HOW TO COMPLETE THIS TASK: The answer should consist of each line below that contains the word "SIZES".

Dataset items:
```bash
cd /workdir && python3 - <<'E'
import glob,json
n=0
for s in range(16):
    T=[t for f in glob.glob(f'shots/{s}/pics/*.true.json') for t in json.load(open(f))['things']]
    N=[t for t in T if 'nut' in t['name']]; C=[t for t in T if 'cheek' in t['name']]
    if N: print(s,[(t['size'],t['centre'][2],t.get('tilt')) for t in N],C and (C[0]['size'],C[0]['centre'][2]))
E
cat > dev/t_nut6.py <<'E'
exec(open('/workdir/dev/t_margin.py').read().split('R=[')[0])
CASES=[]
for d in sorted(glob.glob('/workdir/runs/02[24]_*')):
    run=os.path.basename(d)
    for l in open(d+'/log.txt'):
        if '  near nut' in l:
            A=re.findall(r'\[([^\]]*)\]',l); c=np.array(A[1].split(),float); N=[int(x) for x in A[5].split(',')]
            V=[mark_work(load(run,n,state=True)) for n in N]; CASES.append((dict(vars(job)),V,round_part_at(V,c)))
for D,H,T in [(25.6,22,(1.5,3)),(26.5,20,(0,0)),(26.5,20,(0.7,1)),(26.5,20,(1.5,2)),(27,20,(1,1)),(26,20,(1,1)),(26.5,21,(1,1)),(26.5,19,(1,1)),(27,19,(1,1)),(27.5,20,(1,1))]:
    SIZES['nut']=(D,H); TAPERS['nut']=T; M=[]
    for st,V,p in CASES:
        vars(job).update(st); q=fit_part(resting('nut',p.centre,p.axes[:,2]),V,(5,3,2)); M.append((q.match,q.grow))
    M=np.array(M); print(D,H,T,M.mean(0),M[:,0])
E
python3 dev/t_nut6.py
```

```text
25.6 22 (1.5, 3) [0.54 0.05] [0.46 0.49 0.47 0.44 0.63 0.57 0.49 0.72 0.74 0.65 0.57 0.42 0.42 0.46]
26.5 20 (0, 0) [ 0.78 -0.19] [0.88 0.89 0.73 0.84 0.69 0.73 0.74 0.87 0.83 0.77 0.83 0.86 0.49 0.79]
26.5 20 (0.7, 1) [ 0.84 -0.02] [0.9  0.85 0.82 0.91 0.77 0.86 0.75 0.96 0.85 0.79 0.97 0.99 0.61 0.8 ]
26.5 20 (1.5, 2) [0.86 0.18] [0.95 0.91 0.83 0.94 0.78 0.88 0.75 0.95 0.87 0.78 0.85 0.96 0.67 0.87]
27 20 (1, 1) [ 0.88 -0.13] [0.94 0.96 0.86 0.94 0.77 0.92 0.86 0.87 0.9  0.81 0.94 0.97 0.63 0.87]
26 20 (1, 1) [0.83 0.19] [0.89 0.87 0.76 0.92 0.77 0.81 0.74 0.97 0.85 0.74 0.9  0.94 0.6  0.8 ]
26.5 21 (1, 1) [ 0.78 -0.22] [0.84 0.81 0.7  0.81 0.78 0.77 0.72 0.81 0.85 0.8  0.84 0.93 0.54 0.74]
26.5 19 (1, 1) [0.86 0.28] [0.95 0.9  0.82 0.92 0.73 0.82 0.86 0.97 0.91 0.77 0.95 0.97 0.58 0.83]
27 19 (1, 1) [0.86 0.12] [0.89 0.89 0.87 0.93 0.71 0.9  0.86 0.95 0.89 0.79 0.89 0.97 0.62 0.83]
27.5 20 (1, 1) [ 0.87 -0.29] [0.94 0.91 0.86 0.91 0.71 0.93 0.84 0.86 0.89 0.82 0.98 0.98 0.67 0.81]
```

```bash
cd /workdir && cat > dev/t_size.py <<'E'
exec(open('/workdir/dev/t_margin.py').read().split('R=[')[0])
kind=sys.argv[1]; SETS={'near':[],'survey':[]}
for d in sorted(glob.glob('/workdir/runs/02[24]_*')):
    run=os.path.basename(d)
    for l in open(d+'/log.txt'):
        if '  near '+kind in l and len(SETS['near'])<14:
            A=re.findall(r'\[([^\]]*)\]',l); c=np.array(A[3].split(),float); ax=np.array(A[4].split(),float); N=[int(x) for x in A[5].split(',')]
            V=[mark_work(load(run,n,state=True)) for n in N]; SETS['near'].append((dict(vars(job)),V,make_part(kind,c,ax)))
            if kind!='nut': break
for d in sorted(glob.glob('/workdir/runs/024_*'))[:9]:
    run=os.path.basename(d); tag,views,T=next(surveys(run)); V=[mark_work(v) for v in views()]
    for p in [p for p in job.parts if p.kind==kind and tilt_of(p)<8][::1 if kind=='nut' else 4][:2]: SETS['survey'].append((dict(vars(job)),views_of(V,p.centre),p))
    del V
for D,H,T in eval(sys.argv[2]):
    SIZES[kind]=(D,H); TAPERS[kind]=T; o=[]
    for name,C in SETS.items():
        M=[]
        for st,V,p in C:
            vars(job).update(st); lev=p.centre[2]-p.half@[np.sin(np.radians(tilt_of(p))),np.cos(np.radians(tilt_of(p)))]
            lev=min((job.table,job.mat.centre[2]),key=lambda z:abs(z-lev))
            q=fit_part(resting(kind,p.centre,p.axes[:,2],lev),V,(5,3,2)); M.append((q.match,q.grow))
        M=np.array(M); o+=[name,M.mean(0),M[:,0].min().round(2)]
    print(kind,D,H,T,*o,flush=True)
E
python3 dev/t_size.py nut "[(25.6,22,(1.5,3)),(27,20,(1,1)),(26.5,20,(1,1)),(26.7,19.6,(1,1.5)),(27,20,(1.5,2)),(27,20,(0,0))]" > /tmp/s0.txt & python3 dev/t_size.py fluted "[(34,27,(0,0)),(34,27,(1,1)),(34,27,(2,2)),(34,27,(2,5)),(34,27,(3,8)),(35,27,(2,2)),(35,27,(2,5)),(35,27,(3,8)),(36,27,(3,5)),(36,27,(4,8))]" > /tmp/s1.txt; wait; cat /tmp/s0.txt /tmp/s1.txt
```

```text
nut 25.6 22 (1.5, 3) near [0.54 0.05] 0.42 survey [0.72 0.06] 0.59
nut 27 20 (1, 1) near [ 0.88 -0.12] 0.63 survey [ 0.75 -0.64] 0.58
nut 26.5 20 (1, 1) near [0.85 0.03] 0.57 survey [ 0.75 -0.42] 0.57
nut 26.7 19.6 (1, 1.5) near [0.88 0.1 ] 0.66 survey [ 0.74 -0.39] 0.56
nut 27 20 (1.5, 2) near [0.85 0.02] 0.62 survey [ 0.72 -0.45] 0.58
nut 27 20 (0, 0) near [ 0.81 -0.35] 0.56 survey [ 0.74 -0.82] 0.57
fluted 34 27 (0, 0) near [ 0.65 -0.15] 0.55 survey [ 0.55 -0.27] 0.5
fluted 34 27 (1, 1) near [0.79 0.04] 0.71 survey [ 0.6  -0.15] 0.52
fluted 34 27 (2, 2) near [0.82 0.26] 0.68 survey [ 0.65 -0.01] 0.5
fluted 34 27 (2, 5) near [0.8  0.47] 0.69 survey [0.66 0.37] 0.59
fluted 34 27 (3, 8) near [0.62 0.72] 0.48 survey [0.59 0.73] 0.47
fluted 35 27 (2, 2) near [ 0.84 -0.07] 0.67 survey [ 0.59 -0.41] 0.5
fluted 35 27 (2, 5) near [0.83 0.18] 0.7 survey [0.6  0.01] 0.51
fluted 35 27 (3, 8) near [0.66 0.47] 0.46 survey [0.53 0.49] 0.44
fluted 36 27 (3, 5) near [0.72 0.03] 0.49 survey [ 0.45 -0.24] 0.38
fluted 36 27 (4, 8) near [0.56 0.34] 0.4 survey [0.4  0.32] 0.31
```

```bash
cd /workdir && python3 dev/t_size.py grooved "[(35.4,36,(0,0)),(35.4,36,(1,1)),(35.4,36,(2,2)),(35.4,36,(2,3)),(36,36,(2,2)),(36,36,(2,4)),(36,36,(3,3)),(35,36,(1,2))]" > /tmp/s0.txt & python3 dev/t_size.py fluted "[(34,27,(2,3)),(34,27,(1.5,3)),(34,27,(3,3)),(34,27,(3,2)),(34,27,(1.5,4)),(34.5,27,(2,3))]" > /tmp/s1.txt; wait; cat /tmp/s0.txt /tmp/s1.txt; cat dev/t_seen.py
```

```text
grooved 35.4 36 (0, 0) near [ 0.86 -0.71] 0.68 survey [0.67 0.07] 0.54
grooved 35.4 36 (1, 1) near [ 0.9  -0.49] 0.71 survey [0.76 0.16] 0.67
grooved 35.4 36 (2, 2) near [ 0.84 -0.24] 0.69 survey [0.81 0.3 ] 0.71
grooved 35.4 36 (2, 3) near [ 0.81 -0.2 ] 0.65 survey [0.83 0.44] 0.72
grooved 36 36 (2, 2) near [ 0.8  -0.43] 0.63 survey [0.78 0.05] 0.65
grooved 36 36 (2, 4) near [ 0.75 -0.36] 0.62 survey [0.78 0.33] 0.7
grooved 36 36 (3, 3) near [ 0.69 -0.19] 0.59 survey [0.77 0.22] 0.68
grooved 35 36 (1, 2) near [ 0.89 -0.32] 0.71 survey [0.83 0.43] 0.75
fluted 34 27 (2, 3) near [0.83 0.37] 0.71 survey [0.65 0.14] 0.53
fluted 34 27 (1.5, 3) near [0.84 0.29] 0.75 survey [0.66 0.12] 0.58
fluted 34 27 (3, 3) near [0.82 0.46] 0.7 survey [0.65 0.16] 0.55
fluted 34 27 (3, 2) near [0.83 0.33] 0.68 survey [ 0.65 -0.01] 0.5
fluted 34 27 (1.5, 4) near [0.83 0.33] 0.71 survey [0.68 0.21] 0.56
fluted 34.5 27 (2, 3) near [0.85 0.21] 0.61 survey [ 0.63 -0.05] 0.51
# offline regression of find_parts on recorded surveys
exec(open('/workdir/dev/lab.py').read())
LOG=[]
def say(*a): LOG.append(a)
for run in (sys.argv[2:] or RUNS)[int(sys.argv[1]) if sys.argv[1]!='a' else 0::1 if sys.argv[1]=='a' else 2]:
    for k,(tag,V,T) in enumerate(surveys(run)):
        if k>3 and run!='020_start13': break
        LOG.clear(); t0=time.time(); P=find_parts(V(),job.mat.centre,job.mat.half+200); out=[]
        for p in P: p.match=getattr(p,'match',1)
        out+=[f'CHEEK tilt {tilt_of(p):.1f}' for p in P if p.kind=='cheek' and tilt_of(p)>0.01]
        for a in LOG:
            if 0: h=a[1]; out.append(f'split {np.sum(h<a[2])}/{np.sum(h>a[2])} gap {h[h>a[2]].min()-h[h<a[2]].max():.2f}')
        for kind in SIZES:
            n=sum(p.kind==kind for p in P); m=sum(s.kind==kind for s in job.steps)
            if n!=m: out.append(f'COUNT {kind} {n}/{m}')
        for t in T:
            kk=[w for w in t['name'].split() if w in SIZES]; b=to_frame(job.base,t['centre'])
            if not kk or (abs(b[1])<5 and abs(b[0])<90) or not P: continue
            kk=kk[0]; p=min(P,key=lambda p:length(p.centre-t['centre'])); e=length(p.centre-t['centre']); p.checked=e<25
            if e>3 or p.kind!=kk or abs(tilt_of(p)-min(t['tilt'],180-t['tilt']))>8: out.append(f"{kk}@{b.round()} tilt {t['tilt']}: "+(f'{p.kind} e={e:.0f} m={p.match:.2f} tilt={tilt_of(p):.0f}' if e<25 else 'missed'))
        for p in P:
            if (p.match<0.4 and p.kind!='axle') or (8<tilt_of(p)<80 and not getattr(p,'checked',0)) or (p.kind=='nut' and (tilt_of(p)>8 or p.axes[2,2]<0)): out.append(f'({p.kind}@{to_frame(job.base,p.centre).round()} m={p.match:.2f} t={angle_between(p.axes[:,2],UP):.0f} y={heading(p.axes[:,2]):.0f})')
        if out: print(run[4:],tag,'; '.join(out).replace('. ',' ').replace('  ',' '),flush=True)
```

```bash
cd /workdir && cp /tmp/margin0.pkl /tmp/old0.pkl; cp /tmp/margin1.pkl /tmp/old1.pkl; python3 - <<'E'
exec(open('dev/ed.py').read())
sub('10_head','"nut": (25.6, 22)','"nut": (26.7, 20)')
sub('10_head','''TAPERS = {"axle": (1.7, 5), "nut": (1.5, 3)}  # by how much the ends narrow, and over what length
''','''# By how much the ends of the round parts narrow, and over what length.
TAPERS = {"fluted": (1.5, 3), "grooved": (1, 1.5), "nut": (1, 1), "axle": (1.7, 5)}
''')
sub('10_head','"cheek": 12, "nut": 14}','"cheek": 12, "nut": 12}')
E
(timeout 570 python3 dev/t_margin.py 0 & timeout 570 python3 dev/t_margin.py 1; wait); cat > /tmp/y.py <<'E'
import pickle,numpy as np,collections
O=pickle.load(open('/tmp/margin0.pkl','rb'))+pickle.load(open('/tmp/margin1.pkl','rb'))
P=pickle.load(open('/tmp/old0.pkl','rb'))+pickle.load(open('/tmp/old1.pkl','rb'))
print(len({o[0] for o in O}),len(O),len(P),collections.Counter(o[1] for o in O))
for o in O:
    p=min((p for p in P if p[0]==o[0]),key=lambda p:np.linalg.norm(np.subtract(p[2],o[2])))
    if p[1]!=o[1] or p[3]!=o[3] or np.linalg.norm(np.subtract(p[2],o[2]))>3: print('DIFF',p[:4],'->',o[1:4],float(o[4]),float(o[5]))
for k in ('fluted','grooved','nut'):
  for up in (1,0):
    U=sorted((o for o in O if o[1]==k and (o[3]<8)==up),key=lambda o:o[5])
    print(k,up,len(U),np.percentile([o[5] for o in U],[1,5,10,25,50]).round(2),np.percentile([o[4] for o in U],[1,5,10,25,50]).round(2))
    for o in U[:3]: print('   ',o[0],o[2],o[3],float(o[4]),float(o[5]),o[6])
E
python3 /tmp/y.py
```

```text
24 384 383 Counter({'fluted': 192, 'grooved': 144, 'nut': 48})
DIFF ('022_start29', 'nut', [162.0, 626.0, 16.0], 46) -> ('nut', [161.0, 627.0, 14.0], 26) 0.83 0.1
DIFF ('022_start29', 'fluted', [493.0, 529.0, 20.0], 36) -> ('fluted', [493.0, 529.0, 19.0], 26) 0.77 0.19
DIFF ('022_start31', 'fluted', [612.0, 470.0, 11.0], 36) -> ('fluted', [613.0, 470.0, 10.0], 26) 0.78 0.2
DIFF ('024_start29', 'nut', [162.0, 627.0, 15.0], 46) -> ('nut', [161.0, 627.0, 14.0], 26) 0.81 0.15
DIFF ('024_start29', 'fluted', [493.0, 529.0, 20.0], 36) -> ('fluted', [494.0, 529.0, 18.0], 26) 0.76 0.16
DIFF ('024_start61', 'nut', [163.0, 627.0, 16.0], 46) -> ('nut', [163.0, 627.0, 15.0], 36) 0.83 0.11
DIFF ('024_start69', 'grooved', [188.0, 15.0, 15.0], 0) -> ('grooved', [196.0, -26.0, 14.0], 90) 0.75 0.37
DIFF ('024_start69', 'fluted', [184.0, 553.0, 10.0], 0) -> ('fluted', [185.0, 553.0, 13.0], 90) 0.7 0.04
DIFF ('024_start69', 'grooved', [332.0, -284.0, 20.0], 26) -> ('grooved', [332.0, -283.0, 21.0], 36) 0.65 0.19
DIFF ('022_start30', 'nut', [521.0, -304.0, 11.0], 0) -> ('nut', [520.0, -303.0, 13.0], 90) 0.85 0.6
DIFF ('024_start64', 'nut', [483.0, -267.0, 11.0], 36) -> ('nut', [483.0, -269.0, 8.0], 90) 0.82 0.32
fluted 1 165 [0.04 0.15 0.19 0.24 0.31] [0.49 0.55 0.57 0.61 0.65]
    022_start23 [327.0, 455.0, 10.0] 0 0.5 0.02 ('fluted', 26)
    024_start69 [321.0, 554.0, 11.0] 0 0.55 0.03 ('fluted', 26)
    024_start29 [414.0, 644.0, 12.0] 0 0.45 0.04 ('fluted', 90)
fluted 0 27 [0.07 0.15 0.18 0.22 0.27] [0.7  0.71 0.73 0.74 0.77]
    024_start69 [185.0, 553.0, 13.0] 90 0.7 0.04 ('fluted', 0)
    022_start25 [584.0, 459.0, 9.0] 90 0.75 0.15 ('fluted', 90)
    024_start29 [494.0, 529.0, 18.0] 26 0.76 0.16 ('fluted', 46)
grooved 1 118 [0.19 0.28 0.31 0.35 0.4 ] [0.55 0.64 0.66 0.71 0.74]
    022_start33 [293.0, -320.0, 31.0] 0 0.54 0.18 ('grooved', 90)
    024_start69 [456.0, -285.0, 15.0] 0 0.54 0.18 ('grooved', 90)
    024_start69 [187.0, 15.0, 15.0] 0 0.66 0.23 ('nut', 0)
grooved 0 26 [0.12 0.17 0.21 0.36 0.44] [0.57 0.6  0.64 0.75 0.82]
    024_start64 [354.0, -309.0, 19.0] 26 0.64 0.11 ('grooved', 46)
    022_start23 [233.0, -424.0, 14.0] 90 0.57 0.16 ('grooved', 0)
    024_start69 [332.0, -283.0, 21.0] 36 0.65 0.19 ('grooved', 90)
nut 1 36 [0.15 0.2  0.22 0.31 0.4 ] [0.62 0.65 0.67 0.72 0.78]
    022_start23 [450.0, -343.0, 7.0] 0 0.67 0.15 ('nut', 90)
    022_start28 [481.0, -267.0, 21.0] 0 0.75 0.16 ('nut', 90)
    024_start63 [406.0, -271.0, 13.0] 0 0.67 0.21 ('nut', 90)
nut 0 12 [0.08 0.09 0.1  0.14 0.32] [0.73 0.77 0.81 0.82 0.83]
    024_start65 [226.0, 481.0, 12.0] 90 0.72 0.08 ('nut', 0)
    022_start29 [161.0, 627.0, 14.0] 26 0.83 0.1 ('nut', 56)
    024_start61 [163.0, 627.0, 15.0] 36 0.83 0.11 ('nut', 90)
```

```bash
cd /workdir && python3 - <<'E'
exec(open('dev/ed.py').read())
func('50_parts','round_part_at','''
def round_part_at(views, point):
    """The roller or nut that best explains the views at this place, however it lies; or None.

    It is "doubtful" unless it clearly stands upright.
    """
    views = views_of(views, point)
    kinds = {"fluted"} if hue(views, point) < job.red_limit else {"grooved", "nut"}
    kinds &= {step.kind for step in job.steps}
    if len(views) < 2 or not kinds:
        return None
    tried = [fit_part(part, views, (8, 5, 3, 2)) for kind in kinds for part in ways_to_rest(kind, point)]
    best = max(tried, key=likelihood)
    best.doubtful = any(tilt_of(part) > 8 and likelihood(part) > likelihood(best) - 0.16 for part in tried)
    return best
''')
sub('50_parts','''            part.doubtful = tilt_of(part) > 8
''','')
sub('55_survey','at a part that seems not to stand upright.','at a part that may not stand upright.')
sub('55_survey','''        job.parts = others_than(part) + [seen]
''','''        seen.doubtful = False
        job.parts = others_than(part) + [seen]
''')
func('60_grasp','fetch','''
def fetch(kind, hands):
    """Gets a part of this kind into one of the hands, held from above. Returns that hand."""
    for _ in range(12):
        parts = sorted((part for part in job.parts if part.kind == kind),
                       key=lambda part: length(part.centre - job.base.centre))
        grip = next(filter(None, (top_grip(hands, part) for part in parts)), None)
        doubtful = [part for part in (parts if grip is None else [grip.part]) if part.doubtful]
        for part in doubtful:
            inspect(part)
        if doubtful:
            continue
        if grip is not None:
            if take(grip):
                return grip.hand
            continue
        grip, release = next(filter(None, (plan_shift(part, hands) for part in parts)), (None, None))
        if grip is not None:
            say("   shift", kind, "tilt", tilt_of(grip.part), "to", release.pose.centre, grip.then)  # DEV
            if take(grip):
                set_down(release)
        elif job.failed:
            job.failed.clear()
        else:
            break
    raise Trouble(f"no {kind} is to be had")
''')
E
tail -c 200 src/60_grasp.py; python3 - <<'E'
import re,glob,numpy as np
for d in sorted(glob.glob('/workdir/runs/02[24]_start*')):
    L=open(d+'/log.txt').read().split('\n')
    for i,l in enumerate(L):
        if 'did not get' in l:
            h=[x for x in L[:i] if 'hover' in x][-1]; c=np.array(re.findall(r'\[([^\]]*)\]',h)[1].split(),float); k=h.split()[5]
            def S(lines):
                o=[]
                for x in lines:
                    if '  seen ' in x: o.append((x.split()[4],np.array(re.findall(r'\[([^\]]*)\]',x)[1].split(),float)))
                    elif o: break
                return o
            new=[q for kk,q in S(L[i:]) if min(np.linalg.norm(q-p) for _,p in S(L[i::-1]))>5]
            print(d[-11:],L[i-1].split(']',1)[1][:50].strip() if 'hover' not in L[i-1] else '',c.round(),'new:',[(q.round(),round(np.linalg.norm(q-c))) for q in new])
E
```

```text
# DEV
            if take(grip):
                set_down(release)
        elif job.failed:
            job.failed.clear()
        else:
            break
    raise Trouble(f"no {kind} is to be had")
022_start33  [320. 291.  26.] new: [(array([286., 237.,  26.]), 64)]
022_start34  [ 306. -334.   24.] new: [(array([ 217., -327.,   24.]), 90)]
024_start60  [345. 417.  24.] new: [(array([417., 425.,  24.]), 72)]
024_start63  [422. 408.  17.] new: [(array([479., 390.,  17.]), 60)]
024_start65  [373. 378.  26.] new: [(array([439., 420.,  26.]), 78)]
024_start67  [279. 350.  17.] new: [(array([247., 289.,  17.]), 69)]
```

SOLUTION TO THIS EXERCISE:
    SIZES['nut']=(D,H); TAPERS['nut']=T; M=[]
    SIZES[kind]=(D,H); TAPERS[kind]=T; o=[]
        for kind in SIZES:
            kk=[w for w in t['name'].split() if w in SIZES]; b=to_frame(job.base,t['centre'])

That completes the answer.